But it doesn't explain why it's biased towards lower numbers or how to remove the bias. So, the question is: is this the most optimal approach to generation of a random integer within a (signed) range while not relying on anything fancy, just rand() function, and in case if it is optimal, how to remove the bias?
EDIT:
I've just tested the while-loop algorithm suggested by #Joey against floating-point extrapolation:
static const double s_invRandMax = 1.0/((double)RAND_MAX + 1.0);
return min + (int)(((double)(max + 1 - min))*rand()*s_invRandMax);
to see how much uniformly "balls" are "falling" into and are being distributed among a number of "buckets", one test for the floating-point extrapolation and another for the while-loop algorithm. But results turned out to be varying depending on the number of "balls" (and "buckets") so I couldn't easily pick a winner. The working code can be found at this Ideone page. For example, with 10 buckets and 100 balls the maximum deviation from the ideal probability among buckets is less for the floating-point extrapolation than for the while-loop algorithm (0.04 and 0.05 respectively) but with 1000 balls, the maximum deviation of the while-loop algorithm is lesser (0.024 and 0.011), and with 10000 balls, the floating-point extrapolation is again doing better (0.0034 and 0.0053), and so on without much of consistency. Thinking of the possibility that none of the algorithms consistently produces uniform distribution better than that of the other algorithm, makes me lean towards the floating-point extrapolation since it appears to perform faster than the while-loop algorithm. So is it fine to choose the floating-point extrapolation algorithm or my testings/conclusions are not completely correct?

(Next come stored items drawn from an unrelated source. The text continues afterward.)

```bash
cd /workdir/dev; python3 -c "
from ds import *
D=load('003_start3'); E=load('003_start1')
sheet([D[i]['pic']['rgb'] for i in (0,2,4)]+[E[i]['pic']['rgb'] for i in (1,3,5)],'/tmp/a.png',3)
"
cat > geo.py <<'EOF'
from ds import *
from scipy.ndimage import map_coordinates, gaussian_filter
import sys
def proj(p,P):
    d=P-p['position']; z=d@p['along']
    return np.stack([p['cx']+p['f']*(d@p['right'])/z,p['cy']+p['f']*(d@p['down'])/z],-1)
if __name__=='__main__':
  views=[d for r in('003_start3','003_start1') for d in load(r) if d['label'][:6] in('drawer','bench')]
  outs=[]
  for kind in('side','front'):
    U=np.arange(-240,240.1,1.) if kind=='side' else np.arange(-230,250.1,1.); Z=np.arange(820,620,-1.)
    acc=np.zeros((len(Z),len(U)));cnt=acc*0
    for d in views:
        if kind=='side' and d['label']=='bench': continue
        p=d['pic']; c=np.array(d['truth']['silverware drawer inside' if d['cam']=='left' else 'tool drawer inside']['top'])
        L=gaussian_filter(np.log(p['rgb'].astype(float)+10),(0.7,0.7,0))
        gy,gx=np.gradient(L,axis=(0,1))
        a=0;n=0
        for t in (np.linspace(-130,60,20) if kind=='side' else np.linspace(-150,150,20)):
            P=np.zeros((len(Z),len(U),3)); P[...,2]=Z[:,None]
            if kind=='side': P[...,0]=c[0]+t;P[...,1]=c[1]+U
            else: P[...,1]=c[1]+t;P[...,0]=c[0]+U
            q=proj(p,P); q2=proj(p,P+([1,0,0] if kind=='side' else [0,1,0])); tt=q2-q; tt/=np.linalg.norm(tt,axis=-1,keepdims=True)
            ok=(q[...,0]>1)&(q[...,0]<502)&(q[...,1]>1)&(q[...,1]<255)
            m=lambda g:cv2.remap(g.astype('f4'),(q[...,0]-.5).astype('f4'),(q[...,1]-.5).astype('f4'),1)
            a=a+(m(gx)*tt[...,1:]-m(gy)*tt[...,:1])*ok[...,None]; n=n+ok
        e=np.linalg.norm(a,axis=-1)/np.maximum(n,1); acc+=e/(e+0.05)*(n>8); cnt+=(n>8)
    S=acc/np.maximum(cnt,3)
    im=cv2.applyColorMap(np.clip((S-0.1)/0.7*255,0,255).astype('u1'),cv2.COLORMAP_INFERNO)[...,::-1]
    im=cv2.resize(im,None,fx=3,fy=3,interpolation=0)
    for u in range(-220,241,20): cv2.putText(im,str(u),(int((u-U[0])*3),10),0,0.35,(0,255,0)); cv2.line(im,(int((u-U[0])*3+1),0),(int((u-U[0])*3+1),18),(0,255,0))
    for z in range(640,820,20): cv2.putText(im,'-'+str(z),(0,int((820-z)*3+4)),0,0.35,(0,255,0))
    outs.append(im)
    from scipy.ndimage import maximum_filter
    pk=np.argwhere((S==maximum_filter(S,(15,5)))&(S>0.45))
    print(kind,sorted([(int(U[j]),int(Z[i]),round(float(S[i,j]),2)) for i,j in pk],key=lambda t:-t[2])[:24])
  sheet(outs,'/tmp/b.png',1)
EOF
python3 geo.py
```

The problem is that you're doing a modulo operation. This would be no problem if RAND_MAX would be evenly divisible by your modulus, but usually that is not the case. As a very contrived example, assume RAND_MAX to be 11 and your modulus to be 3. You'll get the following possible random numbers and the following resulting remainders:
0 1 2 3 4 5 6 7 8 9 10
0 1 2 0 1 2 0 1 2 0 1
As you can see, 0 and 1 are slightly more probable than 2.
One option to solve this is rejection sampling: By disallowing the numbers 9 and 10 above you can cause the resulting distribution to be uniform again. The tricky part is figuring out how to do so efficiently. A very nice example (one that took me two days to understand why it works) can be found in Java's java.util.Random.nextInt(int) method.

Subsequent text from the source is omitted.